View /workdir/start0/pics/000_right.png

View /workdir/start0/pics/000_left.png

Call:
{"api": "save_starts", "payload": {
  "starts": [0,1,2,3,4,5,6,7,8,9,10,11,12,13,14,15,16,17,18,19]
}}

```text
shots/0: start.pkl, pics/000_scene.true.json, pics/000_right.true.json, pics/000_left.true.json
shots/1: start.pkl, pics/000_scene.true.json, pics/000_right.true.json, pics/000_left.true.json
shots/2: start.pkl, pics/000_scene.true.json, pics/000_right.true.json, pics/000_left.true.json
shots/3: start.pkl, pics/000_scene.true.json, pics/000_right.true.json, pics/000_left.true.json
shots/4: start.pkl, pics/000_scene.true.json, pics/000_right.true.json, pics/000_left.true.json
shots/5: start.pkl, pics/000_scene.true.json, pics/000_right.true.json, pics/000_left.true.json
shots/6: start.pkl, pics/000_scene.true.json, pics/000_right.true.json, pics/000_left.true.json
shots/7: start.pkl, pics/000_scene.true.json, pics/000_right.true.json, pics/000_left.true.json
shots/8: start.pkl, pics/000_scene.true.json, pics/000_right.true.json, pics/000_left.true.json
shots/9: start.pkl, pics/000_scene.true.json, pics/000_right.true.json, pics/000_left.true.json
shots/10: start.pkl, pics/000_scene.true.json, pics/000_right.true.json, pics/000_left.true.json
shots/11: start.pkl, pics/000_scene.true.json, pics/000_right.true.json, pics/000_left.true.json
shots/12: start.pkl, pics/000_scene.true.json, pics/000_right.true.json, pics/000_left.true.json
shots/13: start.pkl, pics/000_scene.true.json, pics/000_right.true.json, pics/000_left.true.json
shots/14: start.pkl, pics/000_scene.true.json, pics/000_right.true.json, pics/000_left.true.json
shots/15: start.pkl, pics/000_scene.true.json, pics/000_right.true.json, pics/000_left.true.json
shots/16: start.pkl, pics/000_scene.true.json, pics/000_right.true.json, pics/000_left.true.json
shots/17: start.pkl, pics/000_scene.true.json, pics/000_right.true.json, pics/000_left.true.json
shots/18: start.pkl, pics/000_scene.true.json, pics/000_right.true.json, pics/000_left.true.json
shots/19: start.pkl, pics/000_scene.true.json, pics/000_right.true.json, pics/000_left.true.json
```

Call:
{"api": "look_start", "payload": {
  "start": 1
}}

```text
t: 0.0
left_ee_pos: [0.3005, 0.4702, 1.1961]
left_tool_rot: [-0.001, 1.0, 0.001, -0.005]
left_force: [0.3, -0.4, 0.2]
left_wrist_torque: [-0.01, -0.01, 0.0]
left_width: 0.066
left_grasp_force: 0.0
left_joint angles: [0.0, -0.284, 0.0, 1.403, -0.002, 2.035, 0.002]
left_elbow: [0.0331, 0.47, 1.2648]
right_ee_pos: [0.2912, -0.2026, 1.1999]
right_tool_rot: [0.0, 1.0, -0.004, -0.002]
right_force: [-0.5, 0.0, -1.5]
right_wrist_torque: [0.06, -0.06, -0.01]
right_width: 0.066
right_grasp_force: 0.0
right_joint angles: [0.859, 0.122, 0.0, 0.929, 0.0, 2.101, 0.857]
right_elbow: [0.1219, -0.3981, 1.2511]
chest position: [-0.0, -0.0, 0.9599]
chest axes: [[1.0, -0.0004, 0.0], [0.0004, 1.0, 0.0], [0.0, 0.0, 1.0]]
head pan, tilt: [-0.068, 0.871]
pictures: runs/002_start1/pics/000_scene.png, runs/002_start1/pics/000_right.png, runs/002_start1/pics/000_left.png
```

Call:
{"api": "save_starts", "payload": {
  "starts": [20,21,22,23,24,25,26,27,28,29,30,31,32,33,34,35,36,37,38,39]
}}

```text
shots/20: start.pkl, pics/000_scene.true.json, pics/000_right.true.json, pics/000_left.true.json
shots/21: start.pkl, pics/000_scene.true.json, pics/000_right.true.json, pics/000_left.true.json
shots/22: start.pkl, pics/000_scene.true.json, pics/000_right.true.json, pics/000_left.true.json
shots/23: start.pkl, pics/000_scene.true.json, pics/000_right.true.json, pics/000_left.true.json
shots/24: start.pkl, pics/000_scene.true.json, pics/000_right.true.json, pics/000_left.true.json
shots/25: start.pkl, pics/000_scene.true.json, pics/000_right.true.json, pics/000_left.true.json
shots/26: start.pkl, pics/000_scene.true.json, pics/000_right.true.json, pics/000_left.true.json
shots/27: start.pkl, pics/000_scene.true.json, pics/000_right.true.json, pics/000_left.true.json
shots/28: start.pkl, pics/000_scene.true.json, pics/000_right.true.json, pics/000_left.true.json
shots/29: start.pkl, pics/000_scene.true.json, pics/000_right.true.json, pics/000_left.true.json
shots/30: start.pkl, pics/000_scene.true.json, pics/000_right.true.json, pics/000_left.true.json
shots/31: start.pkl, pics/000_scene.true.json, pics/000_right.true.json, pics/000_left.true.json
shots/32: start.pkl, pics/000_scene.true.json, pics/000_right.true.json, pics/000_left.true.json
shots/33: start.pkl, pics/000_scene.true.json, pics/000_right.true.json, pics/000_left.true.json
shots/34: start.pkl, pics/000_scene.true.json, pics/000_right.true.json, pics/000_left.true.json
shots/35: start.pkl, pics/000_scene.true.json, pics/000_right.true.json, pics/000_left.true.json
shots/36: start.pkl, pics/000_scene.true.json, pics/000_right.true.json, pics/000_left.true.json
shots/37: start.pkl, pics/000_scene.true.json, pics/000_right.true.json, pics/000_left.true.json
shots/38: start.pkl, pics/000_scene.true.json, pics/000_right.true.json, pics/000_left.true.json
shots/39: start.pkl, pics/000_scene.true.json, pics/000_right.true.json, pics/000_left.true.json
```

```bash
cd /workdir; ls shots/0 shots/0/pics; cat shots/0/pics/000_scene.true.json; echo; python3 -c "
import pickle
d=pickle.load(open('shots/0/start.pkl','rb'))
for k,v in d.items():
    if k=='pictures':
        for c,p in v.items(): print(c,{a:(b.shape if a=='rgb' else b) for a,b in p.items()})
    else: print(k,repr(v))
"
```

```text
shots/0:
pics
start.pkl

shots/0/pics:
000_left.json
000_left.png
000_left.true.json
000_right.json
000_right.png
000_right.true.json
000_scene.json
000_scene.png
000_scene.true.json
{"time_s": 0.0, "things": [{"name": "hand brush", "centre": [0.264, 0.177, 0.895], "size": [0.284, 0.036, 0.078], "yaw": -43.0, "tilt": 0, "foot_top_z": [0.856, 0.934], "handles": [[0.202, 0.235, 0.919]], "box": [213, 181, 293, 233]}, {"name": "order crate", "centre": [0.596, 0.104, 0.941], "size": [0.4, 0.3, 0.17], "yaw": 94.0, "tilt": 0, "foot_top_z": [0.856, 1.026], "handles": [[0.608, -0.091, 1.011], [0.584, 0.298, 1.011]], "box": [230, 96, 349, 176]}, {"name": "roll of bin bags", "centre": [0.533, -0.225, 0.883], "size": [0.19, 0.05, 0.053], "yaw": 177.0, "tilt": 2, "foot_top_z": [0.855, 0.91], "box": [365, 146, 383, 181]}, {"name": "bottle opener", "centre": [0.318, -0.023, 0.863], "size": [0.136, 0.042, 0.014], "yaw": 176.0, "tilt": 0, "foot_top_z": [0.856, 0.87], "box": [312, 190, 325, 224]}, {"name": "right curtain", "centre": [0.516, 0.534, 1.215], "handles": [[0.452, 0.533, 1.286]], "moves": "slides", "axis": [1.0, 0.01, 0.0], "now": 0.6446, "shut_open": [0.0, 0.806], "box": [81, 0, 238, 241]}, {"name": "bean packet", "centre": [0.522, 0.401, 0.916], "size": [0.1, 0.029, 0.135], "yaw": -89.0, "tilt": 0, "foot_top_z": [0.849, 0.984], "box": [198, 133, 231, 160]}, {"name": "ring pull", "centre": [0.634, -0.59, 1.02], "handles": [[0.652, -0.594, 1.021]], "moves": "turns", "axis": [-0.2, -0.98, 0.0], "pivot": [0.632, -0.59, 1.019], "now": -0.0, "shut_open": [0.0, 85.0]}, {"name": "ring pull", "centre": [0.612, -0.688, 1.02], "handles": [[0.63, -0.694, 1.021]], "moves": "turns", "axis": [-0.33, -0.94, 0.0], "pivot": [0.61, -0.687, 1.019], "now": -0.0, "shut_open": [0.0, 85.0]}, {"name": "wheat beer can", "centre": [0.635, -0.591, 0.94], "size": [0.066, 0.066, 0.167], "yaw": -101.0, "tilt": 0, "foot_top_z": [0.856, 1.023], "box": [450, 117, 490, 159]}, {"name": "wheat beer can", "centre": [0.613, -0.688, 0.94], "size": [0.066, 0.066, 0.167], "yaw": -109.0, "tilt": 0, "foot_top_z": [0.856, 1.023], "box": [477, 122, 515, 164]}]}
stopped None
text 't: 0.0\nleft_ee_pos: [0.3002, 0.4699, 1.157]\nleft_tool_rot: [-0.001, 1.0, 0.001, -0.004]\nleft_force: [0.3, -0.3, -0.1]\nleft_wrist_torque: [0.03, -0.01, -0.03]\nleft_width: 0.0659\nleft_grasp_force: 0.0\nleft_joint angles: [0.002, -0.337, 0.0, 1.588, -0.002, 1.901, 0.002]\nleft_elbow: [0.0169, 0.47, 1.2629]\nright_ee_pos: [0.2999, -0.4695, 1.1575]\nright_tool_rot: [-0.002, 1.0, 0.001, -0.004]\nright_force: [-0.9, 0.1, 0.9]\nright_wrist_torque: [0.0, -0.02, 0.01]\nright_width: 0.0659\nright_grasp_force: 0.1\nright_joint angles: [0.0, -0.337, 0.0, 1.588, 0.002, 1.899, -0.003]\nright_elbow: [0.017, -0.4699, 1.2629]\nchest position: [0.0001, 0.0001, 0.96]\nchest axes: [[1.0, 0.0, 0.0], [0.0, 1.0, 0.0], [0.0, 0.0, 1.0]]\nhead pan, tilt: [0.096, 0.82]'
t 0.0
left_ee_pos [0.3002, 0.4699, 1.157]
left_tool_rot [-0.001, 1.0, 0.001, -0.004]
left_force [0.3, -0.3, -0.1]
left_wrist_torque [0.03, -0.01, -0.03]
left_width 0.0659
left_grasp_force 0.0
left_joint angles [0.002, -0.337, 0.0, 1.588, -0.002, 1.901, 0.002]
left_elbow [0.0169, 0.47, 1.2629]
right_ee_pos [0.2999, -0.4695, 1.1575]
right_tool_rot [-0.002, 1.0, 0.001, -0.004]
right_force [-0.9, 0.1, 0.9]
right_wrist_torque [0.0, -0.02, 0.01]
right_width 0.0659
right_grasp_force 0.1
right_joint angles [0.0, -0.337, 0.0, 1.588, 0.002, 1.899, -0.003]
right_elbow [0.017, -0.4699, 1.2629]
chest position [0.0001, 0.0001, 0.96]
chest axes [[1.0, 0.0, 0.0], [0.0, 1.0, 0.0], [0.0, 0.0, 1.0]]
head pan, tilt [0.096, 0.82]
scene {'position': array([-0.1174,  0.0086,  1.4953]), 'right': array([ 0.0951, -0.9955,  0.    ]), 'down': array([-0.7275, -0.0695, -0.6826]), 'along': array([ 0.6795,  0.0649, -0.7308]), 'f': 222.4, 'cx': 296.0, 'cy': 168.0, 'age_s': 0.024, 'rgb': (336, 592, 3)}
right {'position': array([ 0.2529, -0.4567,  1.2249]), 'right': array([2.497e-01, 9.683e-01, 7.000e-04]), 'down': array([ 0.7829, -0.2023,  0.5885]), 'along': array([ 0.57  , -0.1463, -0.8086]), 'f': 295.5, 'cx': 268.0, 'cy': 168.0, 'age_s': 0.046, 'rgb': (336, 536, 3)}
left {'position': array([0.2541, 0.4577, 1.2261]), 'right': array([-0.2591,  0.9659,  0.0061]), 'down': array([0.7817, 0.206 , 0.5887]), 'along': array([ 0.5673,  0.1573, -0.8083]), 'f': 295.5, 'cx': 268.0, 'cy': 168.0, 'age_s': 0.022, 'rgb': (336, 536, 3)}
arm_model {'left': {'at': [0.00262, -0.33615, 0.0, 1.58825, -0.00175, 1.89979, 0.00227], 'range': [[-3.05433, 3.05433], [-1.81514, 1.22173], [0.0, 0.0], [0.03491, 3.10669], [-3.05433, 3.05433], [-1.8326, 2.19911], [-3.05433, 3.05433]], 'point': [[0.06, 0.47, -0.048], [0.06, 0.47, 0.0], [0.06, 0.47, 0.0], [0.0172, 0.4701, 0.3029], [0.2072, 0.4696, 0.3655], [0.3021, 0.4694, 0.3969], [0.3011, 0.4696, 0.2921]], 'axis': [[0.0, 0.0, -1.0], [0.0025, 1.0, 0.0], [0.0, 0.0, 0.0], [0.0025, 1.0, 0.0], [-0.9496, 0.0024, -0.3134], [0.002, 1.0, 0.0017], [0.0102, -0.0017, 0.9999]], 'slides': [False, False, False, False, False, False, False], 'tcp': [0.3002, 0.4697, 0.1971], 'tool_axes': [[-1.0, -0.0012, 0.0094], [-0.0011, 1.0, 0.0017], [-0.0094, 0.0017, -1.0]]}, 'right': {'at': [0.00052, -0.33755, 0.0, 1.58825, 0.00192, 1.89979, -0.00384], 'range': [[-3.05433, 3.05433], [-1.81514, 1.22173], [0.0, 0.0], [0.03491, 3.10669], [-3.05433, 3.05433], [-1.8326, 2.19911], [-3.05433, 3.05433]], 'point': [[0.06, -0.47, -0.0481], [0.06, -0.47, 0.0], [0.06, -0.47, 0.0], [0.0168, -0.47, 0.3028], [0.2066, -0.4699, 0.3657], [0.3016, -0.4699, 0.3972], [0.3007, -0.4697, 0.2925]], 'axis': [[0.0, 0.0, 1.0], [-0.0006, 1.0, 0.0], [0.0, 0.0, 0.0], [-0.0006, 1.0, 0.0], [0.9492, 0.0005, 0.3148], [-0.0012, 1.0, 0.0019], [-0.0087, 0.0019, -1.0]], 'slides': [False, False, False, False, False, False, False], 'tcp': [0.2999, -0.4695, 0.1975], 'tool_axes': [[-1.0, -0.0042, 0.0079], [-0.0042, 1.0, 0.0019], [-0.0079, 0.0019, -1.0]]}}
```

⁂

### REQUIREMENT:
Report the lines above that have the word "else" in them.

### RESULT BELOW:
        for c,p in v.items(): print(c,{a:(b.shape if a=='rgb' else b) for a,b in p.items()})
    else: print(k,repr(v))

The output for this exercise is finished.